There were many keys upon the oval ring, but the fair Martian maid quickly selected that which sprung the great lock at her waist, and freed she hurried toward the secret panel.
Again she sought out a key upon the ring. This time a slender, needle-like affair which she inserted in an almost invisible hole in the wall. Instantly the door swung upon its pivot, and the contiguous section of the floor upon which I was standing carried me with it into the chamber where Tars Tarkas fought.
The great Thark stood with his back against an angle of the walls, while facing him in a semi-circle a half-dozen huge monsters crouched waiting for an opening. Their blood-streaked heads and shoulders testified to the cause of their wariness as well as to the swordsmanship of the green warrior whose glossy hide bore the same mute but eloquent witness to the ferocity of the attacks that he had so far withstood.

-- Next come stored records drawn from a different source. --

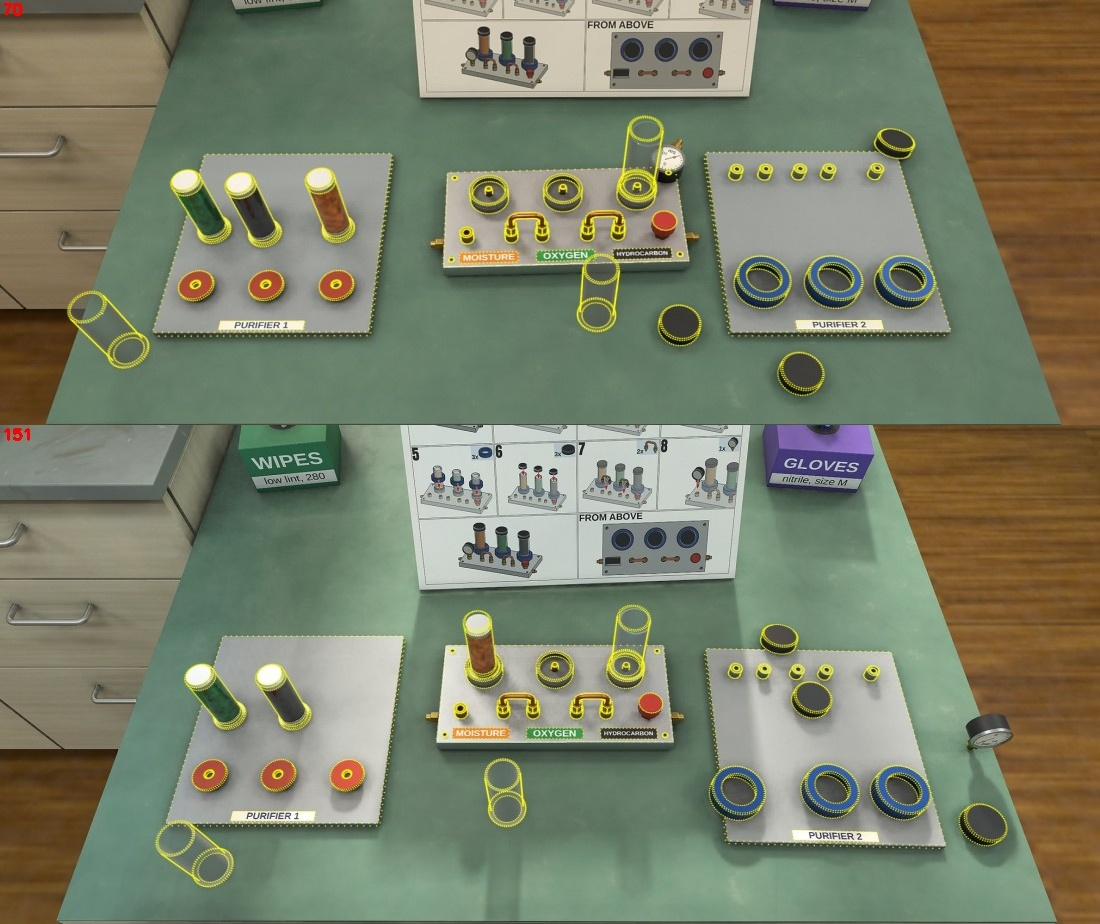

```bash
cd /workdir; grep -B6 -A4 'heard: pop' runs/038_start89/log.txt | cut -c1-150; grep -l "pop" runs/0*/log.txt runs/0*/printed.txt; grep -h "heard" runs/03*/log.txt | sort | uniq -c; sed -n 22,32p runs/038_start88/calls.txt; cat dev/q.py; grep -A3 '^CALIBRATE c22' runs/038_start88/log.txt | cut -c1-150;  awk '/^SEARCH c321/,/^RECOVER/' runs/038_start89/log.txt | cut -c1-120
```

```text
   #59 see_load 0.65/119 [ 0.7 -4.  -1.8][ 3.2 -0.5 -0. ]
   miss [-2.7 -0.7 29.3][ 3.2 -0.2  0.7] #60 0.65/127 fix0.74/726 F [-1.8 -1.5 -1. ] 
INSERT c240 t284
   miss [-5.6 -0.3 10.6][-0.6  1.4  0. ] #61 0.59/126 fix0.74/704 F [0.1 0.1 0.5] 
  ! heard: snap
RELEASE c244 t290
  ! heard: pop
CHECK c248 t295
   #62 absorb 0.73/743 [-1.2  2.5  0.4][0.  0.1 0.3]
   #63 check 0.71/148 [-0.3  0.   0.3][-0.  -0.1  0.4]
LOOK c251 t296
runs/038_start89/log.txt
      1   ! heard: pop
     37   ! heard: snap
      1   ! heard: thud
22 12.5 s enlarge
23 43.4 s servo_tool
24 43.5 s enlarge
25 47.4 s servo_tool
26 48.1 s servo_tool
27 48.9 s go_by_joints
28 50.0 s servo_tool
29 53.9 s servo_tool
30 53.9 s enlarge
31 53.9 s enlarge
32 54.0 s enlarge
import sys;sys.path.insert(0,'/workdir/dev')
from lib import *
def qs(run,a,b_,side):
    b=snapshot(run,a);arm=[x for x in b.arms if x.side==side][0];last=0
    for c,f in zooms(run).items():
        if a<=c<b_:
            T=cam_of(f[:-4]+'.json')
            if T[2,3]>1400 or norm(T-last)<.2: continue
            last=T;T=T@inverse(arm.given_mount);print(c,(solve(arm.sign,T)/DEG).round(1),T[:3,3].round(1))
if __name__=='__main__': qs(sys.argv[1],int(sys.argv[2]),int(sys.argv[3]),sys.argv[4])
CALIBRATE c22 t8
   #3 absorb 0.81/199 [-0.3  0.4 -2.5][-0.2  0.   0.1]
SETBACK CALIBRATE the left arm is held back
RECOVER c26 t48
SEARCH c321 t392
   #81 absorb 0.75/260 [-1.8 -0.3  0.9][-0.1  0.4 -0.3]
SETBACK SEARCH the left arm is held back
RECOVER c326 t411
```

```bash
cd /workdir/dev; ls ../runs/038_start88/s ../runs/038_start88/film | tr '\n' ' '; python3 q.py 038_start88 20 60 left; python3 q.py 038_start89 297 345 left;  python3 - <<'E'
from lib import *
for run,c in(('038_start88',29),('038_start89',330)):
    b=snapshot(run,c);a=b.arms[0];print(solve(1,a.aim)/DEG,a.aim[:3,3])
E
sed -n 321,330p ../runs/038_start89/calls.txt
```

Sharp talons and cruel fangs had torn leg, arm, and breast literally to ribbons. So weak was he from continued exertion and loss of blood that but for the supporting wall I doubt that he even could have stood erect. But with the tenacity and indomitable courage of his kind he still faced his cruel and relentless foes—the personification of that ancient proverb of his tribe: “Leave to a Thark his head and one hand and he may yet conquer.”
As he saw me enter, a grim smile touched those grim lips of his, but whether the smile signified relief or merely amusement at the sight of my own bloody and dishevelled condition I do not know.
As I was about to spring into the conflict with my sharp long-sword I felt a gentle hand upon my shoulder and turning found, to my surprise, that the young woman had followed me into the chamber.
“Wait,” she whispered, “leave them to me,” and pushing me advanced, all defenceless and unarmed, upon the snarling banths.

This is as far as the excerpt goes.